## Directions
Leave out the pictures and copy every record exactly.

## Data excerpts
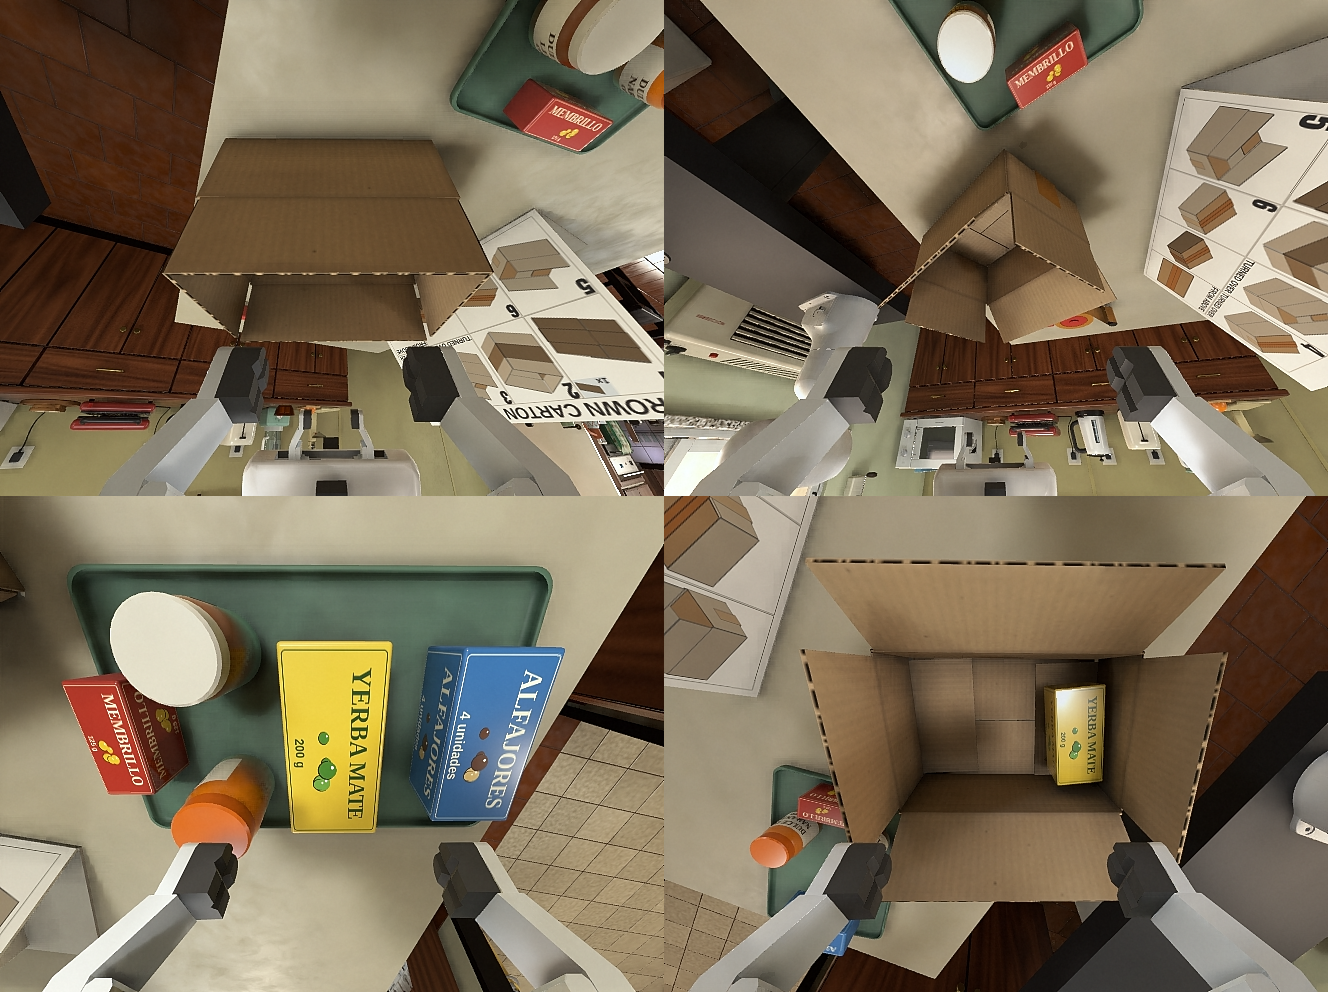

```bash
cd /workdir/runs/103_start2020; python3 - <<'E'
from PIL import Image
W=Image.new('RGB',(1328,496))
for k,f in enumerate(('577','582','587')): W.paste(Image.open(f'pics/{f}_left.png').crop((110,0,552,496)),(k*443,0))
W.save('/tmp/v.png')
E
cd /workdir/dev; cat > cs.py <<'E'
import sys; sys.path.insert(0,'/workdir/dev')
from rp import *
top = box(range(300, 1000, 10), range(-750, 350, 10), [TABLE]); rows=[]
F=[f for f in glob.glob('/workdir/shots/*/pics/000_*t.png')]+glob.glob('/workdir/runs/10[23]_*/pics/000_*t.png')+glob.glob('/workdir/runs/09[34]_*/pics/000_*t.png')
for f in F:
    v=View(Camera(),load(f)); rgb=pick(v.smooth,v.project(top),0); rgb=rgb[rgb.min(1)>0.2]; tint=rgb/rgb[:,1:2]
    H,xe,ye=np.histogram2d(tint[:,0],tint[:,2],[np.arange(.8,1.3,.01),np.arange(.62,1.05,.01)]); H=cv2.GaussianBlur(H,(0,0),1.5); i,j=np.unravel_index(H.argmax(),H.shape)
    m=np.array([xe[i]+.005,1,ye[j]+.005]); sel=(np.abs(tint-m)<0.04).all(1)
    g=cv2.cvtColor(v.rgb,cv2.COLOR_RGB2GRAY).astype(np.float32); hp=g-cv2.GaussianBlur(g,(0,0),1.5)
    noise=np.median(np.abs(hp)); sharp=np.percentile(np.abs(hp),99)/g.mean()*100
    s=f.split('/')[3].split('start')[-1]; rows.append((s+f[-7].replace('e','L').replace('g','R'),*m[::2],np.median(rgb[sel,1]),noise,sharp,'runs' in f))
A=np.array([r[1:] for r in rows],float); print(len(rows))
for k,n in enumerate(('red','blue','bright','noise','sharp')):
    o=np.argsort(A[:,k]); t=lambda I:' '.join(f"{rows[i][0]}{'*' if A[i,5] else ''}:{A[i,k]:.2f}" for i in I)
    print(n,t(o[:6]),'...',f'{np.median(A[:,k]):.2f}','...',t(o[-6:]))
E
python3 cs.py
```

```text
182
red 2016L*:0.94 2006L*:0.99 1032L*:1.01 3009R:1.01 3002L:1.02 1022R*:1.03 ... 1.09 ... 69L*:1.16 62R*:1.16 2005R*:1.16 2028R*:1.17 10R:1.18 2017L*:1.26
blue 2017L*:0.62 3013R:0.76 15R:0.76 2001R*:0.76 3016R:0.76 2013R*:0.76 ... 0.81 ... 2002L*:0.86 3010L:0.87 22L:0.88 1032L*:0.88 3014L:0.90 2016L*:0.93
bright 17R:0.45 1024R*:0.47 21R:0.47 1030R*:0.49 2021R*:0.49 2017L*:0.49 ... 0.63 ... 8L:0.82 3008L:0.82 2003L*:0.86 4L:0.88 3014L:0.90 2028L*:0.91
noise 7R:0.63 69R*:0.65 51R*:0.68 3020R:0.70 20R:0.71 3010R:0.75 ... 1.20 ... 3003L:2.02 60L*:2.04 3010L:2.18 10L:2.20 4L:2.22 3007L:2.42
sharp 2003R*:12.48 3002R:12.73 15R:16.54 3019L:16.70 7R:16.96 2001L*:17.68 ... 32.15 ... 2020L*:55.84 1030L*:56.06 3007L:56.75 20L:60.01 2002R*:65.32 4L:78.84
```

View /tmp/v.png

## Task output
```bash
cd /workdir/runs/103_start2020; python3 - <<'E'
from PIL import Image
W=Image.new('RGB',(1328,496))
for k,f in enumerate(('577','582','587')): W.paste(Image.open(f'pics/{f}_left.png').crop((110,0,552,496)),(k*443,0))
W.save('/tmp/v.png')
E
cd /workdir/dev; cat > cs.py <<'E'
import sys; sys.path.insert(0,'/workdir/dev')
from rp import *
top = box(range(300, 1000, 10), range(-750, 350, 10), [TABLE]); rows=[]
F=[f for f in glob.glob('/workdir/shots/*/pics/000_*t.png')]+glob.glob('/workdir/runs/10[23]_*/pics/000_*t.png')+glob.glob('/workdir/runs/09[34]_*/pics/000_*t.png')
for f in F:
    v=View(Camera(),load(f)); rgb=pick(v.smooth,v.project(top),0); rgb=rgb[rgb.min(1)>0.2]; tint=rgb/rgb[:,1:2]
    H,xe,ye=np.histogram2d(tint[:,0],tint[:,2],[np.arange(.8,1.3,.01),np.arange(.62,1.05,.01)]); H=cv2.GaussianBlur(H,(0,0),1.5); i,j=np.unravel_index(H.argmax(),H.shape)
    m=np.array([xe[i]+.005,1,ye[j]+.005]); sel=(np.abs(tint-m)<0.04).all(1)
    g=cv2.cvtColor(v.rgb,cv2.COLOR_RGB2GRAY).astype(np.float32); hp=g-cv2.GaussianBlur(g,(0,0),1.5)
    noise=np.median(np.abs(hp)); sharp=np.percentile(np.abs(hp),99)/g.mean()*100
    s=f.split('/')[3].split('start')[-1]; rows.append((s+f[-7].replace('e','L').replace('g','R'),*m[::2],np.median(rgb[sel,1]),noise,sharp,'runs' in f))
A=np.array([r[1:] for r in rows],float); print(len(rows))
for k,n in enumerate(('red','blue','bright','noise','sharp')):
    o=np.argsort(A[:,k]); t=lambda I:' '.join(f"{rows[i][0]}{'*' if A[i,5] else ''}:{A[i,k]:.2f}" for i in I)
    print(n,t(o[:6]),'...',f'{np.median(A[:,k]):.2f}','...',t(o[-6:]))
E
python3 cs.py
```

```text
182
red 2016L*:0.94 2006L*:0.99 1032L*:1.01 3009R:1.01 3002L:1.02 1022R*:1.03 ... 1.09 ... 69L*:1.16 62R*:1.16 2005R*:1.16 2028R*:1.17 10R:1.18 2017L*:1.26
blue 2017L*:0.62 3013R:0.76 15R:0.76 2001R*:0.76 3016R:0.76 2013R*:0.76 ... 0.81 ... 2002L*:0.86 3010L:0.87 22L:0.88 1032L*:0.88 3014L:0.90 2016L*:0.93
bright 17R:0.45 1024R*:0.47 21R:0.47 1030R*:0.49 2021R*:0.49 2017L*:0.49 ... 0.63 ... 8L:0.82 3008L:0.82 2003L*:0.86 4L:0.88 3014L:0.90 2028L*:0.91
noise 7R:0.63 69R*:0.65 51R*:0.68 3020R:0.70 20R:0.71 3010R:0.75 ... 1.20 ... 3003L:2.02 60L*:2.04 3010L:2.18 10L:2.20 4L:2.22 3007L:2.42
sharp 2003R*:12.48 3002R:12.73 15R:16.54 3019L:16.70 7R:16.96 2001L*:17.68 ... 32.15 ... 2020L*:55.84 1030L*:56.06 3007L:56.75 20L:60.01 2002R*:65.32 4L:78.84
```

View /tmp/v.png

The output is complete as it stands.